Y las que quedaban vivas dijeron:
—No podremos
resistir dos ataques como éste. ¡Que los dorados vayan a buscar refuerzos! ¡Que
vengan en seguida todas las rayas que haya en el Yabebirí!
Y los dorados
volaron otra vez río arriba y río abajo, e iban tan ligeros que dejaban surcos
en el agua, como los torpedos.
Las rayas
fueron entonces a ver al hombre.
—¡No podremos
resistir más! —le dijeron tristemente las rayas.
Y aun algunas
rayas lloraban, porque veían que no podrían salvar a su amigo.
—¡Váyanse,
rayas! —respondió el hombre herido—. ¡Déjenme solo! ¡Ustedes han hecho ya
demasiado por mí! ¡Dejen que los tigres pasen!
—¡NI NUNCA!
—gritaron las rayas en un solo clamor—. ¡Mientras haya una sola raya viva en el
Yabebirí, que es nuestro río, defenderemos al hombre bueno que nos defendió
antes a nosotras!
El hombre
herido exclamó entonces, contento:
—¡Rayas! ¡Yo
estoy casi por morir, y apenas puedo hablar; pero yo les aseguro que en cuanto
llegue el winchester, vamos a tener farra para largo rato; esto yo se lo
aseguro a ustedes!
—¡Sí, ya lo
sabemos! —contestaron las rayas entusiasmadas. Pero no pudieron concluir de
hablar, porque la batalla recomenzaba. En efecto: los tigres, que ya habían
descansado se pusieron bruscamente en pie, y agachándose como quien va saltar,
rugieron:
—¡Por última
vez, y de una vez por todas: paso!
—¡Ni NUNCA!
—respondieron las rayas lanzándose a la orilla. Pero los tigres habían saltado
a su vez al agua y recomenzó la terrible lucha. Todo el Yabebirí, ahora de
orilla a orilla, estaba rojo de sangre, y la sangre hacía espuma en la arena de
la playa. Las rayas volaban deshechas por el aire y los tigres rugían de dolor;
pero nadie retrocedía un paso.
Y los tigres
no sólo no retrocedían, sino que avanzaban. En balde el ejército de dorados
pasaba a toda velocidad río arriba y río abajo, llamando a las rayas: las rayas
se habían concluido; todas estaban luchando frente a la isla y la mitad había
muerto ya. Y las que quedaban estaban todas heridas y sin fuerzas.
Comprendieron
entonces que no podrían sostenerse un minuto más, y que los tigres pasarán; y
las pobres rayas, que preferían morir antes que entregar a su amigo, se
lanzaron por última vez contra los tigres. Pero ya todo era inútil. Cinco
tigres nadaban ya hacia la costa de la isla.
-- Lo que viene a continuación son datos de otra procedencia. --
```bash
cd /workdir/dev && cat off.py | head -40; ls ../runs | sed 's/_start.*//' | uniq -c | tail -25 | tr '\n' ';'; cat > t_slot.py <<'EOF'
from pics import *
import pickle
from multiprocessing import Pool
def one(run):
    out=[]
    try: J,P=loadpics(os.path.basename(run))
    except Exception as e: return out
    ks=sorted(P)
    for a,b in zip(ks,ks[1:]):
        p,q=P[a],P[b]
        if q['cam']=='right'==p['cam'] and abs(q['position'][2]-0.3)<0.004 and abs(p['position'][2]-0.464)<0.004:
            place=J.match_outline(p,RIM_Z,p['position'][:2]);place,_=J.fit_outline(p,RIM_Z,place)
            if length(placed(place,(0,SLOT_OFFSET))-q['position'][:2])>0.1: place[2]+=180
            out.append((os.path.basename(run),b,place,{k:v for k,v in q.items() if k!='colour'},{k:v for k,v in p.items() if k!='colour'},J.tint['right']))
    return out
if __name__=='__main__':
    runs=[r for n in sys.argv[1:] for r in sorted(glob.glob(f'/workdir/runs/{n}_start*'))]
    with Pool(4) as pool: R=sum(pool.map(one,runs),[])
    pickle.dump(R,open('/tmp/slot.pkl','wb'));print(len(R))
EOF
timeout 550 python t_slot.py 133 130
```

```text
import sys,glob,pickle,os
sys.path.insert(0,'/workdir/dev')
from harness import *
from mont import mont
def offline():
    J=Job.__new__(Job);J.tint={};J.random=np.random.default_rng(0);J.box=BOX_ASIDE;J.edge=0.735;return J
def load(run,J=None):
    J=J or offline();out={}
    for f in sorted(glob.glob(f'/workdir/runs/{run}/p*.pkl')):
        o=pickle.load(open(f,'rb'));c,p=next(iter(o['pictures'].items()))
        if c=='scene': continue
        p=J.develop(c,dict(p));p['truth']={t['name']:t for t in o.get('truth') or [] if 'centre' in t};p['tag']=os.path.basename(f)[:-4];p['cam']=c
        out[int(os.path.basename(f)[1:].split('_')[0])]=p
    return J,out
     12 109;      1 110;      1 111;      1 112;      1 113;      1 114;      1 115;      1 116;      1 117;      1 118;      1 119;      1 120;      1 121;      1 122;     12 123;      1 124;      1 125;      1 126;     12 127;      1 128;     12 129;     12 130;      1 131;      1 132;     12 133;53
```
Las rayas, desesperadas, gritaron:
—¡A la isla!
¡Vamos todas a la otra orilla!
Pero también
esto era tarde: dos tigres más se habían echado a nado, y en un instante todos
los tigres estuvieron en medio del río, y no se veía más que sus cabezas.
Pero también
en ese momento un animalito, un pobre animalito colorado y peludo cruzaba
nadando a toda fuerza el Yabebirí: era el carpinchito, que llegaba a la isla
llevando el winchester y las balas en la cabeza para que no se mojaran.
El hombre dio
un gran grito de alegría, porque le quedaba tiempo para entrar en defensa de
las rayas. Le pidió al carpinchito que lo empujara con la cabeza para colocarse
de costado, porque él solo no podía; y ya en esta posición cargó el winchester
con la rapidez del rayo.
Y en el
preciso momento en que las rayas, desgarradas, aplastadas, ensangrentadas,
veían con desesperación que habían perdido la batalla y que los tigres iban a
devorar a su pobre amigo herido, en ese momento oyeron un estampido, y vieron
que el tigre que iba delante y pisaba ya la arena, daba un gran salto y caía
muerto, con la frente agujereada de un tiro.
—¡Bravo,
bravo! —clamaron las rayas, locas de contento. ¡El hombre tiene el winchester!
¡Ya estamos salvadas!
Y
enturbiaban toda el agua verdaderamente locas de alegría. Pero el hombre
proseguía tranquilo tirando, y cada tiro era un nuevo tigre muerto. Y a cada
tigre que caía muerto lanzando un rugido, las rayas respondían con grandes
sacudidas de la cola.
Uno tras
otro, como si el rayo cayera entre sus cabezas, los tigres fueron muriendo a
tiros. Aquello duró solamente dos minutos. Uno tras otro se fueron al fondo del
río, y allí las palometas los comieron. Algunos boyaron después, y entonces los
dorados los acompañaron hasta el Paraná, comiéndolos, y haciendo saltar el agua
de contento.
En poco
tiempo las rayas, que tienen muchos hijos, volvieron a ser tan numerosas como
antes. El hombre se curó, y quedó tan agradecido a las rayas que le habían
salvado la vida, que se fue a vivir a la isla. Y allí, en las noches de verano
le gustaba tender se en la playa y fumar a la luz de la luna, mientras las
rayas, hablando despacito, se lo mostraban a los peces, que no le conocían,
contándoles la gran batalla que, aliadas a ese hombre, habían tenido una vez
contra los tigres.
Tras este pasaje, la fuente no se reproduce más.